ISSN: 2169-0138
Hemant Kumar Deokar, Hilaire Playa et John K Buolamwini
Objectif : La famille des transporteurs de nucléosides est une cible émergente pour le cancer, les maladies virales et cardiovasculaires. En raison de la difficulté d'expression, d'isolement et de cristallisation des protéines membranaires, il existe un manque d'informations structurelles sur les protéines des mammifères et, d'ailleurs, sur les protéines humaines.

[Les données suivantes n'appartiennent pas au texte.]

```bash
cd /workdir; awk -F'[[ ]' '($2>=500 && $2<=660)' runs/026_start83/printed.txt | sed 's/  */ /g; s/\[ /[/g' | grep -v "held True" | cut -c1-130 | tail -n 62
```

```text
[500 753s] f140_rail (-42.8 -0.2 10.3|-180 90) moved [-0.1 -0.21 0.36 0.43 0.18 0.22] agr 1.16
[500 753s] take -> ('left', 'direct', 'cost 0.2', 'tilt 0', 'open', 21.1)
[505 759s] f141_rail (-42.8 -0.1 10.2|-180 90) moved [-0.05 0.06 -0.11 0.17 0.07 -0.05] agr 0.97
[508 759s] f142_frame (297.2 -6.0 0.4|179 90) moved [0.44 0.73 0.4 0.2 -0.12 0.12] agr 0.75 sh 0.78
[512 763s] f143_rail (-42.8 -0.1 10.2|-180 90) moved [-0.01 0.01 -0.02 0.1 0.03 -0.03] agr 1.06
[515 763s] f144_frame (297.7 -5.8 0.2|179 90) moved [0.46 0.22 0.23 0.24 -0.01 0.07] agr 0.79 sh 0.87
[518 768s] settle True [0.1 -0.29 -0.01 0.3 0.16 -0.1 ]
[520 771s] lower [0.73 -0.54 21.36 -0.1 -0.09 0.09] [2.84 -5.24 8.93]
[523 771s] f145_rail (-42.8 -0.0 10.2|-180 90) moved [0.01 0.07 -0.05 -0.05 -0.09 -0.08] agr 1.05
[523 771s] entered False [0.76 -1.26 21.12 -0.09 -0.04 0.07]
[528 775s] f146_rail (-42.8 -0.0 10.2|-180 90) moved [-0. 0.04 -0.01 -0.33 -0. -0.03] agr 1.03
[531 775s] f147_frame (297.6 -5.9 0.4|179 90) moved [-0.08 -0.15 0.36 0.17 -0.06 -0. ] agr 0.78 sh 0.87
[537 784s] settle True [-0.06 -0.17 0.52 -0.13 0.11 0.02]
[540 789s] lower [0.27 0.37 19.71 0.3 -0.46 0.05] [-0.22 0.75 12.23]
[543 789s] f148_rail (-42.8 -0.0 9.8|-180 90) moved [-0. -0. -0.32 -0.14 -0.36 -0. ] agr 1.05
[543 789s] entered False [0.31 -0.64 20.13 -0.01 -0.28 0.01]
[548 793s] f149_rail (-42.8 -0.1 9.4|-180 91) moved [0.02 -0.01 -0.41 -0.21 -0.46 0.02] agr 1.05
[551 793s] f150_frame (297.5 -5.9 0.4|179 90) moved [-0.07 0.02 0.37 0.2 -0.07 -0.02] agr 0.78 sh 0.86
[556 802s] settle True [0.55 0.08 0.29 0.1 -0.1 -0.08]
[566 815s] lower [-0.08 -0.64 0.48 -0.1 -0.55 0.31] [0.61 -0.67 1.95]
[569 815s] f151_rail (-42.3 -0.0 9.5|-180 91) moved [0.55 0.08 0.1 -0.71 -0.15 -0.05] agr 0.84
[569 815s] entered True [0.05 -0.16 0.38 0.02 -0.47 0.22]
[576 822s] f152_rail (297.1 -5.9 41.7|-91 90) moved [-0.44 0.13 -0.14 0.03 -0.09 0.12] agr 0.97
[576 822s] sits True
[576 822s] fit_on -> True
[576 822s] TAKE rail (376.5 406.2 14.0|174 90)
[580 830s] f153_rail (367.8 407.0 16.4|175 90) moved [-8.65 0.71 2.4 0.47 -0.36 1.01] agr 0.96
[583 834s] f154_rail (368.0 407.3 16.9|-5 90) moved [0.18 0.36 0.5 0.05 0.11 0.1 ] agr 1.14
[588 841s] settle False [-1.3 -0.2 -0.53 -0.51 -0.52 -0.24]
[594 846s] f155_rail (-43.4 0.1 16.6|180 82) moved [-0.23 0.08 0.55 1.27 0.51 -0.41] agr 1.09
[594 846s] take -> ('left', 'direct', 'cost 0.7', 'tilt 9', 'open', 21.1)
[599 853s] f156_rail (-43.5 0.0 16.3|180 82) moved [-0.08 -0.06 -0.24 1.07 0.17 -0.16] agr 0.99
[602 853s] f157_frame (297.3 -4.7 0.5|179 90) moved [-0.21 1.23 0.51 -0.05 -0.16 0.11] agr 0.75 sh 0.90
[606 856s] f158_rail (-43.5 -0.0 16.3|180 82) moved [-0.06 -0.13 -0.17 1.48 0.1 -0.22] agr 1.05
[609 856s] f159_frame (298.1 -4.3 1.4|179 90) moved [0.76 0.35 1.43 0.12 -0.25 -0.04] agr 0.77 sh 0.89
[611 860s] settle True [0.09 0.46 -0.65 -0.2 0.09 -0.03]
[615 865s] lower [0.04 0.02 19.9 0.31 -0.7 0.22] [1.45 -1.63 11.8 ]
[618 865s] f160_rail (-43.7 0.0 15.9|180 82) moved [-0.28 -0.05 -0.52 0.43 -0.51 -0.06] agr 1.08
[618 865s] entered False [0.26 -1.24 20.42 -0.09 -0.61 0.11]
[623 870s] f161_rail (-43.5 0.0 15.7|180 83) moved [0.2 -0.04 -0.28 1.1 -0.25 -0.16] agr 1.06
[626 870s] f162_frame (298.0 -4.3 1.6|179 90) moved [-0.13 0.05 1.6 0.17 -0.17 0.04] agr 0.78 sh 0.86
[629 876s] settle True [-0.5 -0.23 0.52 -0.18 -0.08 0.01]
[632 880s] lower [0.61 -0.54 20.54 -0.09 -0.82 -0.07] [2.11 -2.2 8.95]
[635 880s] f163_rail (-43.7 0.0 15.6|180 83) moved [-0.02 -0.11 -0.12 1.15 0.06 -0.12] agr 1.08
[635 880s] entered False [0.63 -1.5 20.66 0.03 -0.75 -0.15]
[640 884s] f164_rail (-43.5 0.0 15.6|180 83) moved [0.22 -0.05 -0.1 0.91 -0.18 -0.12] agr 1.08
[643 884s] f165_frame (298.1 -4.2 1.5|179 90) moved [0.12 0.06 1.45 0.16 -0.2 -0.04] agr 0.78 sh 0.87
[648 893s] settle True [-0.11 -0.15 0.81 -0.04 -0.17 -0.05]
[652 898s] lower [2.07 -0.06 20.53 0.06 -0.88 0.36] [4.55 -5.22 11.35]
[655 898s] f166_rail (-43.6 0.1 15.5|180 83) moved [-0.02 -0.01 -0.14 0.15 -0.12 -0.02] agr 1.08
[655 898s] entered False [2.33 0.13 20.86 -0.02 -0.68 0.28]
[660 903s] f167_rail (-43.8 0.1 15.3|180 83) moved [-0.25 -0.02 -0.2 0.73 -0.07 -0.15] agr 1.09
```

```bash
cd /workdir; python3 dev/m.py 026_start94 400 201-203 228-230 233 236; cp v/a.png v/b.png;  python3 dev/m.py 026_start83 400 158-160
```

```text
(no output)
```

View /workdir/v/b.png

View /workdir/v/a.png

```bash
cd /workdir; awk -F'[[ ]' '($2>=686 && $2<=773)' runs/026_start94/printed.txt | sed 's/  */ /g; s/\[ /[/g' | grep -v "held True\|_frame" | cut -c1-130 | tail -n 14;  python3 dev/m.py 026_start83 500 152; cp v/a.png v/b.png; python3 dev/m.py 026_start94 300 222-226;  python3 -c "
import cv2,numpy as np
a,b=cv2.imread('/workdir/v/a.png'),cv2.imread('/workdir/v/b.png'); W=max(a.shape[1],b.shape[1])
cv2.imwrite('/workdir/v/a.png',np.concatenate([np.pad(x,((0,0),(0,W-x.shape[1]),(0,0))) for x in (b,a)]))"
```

L'objectif de cette étude était donc de construire des modèles d'homologie pour les trois transporteurs de nucléosides concentratifs clonés hCNT1, hCNT2 et hCNT3 et de les valider pour le criblage en vue de la découverte d'inhibiteurs et de sondes indispensables.
Méthodes : La structure cristalline récemment rapportée du transporteur de nucléosides concentratif de Vibrio cholerae (vcCNT) présente une similarité satisfaisante avec les autologues de CNT humains et a donc été utilisée comme modèle pour construire des modèles d'homologie des trois hCNT. La suite de modélisation Schrödinger a été utilisée pour l'exercice. La validation externe des modèles d'homologie a été réalisée en amarrant un ensemble d'inhibiteurs de la classe de nucléosides hCNT1 connus récemment rapportés au site de liaison putatif en utilisant la méthodologie d'amarrage par ajustement induit (IDF) avec le programme d'amarrage Glide. Le modèle d'homologie hCNT1 a ensuite été utilisé pour effectuer un criblage virtuel d'une bibliothèque de 360 000 composés et 172 composés ont été obtenus et évalués biologiquement pour la puissance et la sélectivité inhibitrices des hCNT 1, 2 et 3.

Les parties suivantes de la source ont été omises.